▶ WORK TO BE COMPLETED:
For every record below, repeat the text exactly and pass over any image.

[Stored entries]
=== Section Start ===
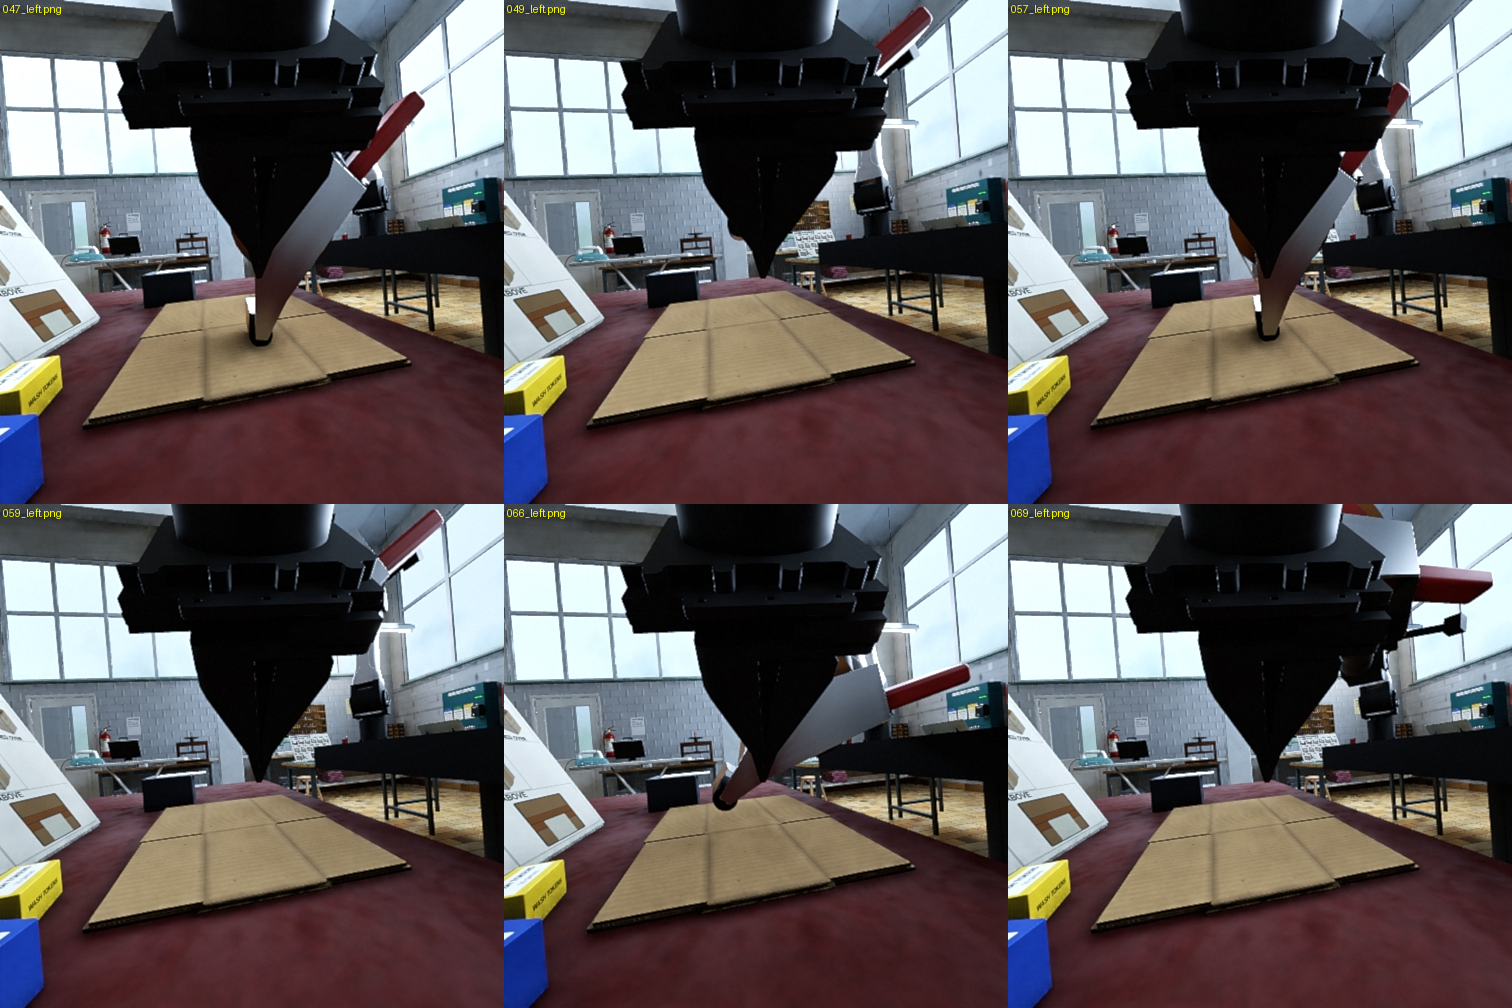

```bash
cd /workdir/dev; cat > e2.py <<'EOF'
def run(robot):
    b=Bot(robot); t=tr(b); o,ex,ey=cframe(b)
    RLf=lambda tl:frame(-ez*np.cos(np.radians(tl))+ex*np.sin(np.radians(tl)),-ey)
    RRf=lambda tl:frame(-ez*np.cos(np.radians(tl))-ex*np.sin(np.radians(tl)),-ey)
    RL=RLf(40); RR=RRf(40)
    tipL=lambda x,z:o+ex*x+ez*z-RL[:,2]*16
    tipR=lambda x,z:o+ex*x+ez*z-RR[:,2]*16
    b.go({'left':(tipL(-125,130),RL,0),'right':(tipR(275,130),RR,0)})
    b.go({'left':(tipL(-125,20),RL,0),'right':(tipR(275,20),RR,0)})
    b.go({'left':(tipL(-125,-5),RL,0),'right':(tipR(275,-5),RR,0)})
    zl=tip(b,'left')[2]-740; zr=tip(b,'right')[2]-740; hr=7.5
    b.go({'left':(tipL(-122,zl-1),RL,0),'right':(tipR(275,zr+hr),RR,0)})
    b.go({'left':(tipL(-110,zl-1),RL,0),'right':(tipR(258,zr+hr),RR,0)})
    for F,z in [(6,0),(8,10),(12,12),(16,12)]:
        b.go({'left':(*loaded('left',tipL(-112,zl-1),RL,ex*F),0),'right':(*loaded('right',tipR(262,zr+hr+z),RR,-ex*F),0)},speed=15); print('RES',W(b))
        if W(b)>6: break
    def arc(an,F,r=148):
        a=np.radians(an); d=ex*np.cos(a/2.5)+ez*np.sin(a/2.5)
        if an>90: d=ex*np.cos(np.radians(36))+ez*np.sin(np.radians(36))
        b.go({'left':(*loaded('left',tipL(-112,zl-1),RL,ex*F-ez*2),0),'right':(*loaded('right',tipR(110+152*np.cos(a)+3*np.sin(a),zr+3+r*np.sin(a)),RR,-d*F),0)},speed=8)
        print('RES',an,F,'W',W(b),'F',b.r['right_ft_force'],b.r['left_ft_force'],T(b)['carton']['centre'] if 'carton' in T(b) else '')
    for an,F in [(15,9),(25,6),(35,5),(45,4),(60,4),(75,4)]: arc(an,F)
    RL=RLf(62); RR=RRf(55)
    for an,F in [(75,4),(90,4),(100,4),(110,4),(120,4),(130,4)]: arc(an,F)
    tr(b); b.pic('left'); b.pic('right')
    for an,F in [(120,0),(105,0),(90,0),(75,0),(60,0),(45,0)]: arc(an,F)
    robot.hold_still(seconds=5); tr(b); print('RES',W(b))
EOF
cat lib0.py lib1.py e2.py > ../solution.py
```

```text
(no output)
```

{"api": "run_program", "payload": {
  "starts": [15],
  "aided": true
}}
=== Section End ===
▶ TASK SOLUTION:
```bash
cd /workdir/dev; cat > e2.py <<'EOF'
def run(robot):
    b=Bot(robot); t=tr(b); o,ex,ey=cframe(b)
    RLf=lambda tl:frame(-ez*np.cos(np.radians(tl))+ex*np.sin(np.radians(tl)),-ey)
    RRf=lambda tl:frame(-ez*np.cos(np.radians(tl))-ex*np.sin(np.radians(tl)),-ey)
    RL=RLf(40); RR=RRf(40)
    tipL=lambda x,z:o+ex*x+ez*z-RL[:,2]*16
    tipR=lambda x,z:o+ex*x+ez*z-RR[:,2]*16
    b.go({'left':(tipL(-125,130),RL,0),'right':(tipR(275,130),RR,0)})
    b.go({'left':(tipL(-125,20),RL,0),'right':(tipR(275,20),RR,0)})
    b.go({'left':(tipL(-125,-5),RL,0),'right':(tipR(275,-5),RR,0)})
    zl=tip(b,'left')[2]-740; zr=tip(b,'right')[2]-740; hr=7.5
    b.go({'left':(tipL(-122,zl-1),RL,0),'right':(tipR(275,zr+hr),RR,0)})
    b.go({'left':(tipL(-110,zl-1),RL,0),'right':(tipR(258,zr+hr),RR,0)})
    for F,z in [(6,0),(8,10),(12,12),(16,12)]:
        b.go({'left':(*loaded('left',tipL(-112,zl-1),RL,ex*F),0),'right':(*loaded('right',tipR(262,zr+hr+z),RR,-ex*F),0)},speed=15); print('RES',W(b))
        if W(b)>6: break
    def arc(an,F,r=148):
        a=np.radians(an); d=ex*np.cos(a/2.5)+ez*np.sin(a/2.5)
        if an>90: d=ex*np.cos(np.radians(36))+ez*np.sin(np.radians(36))
        b.go({'left':(*loaded('left',tipL(-112,zl-1),RL,ex*F-ez*2),0),'right':(*loaded('right',tipR(110+152*np.cos(a)+3*np.sin(a),zr+3+r*np.sin(a)),RR,-d*F),0)},speed=8)
        print('RES',an,F,'W',W(b),'F',b.r['right_ft_force'],b.r['left_ft_force'],T(b)['carton']['centre'] if 'carton' in T(b) else '')
    for an,F in [(15,9),(25,6),(35,5),(45,4),(60,4),(75,4)]: arc(an,F)
    RL=RLf(62); RR=RRf(55)
    for an,F in [(75,4),(90,4),(100,4),(110,4),(120,4),(130,4)]: arc(an,F)
    tr(b); b.pic('left'); b.pic('right')
    for an,F in [(120,0),(105,0),(90,0),(75,0),(60,0),(45,0)]: arc(an,F)
    robot.hold_still(seconds=5); tr(b); print('RES',W(b))
EOF
cat lib0.py lib1.py e2.py > ../solution.py
```

```text
(no output)
```

{"api": "run_program", "payload": {
  "starts": [15],
  "aided": true
}}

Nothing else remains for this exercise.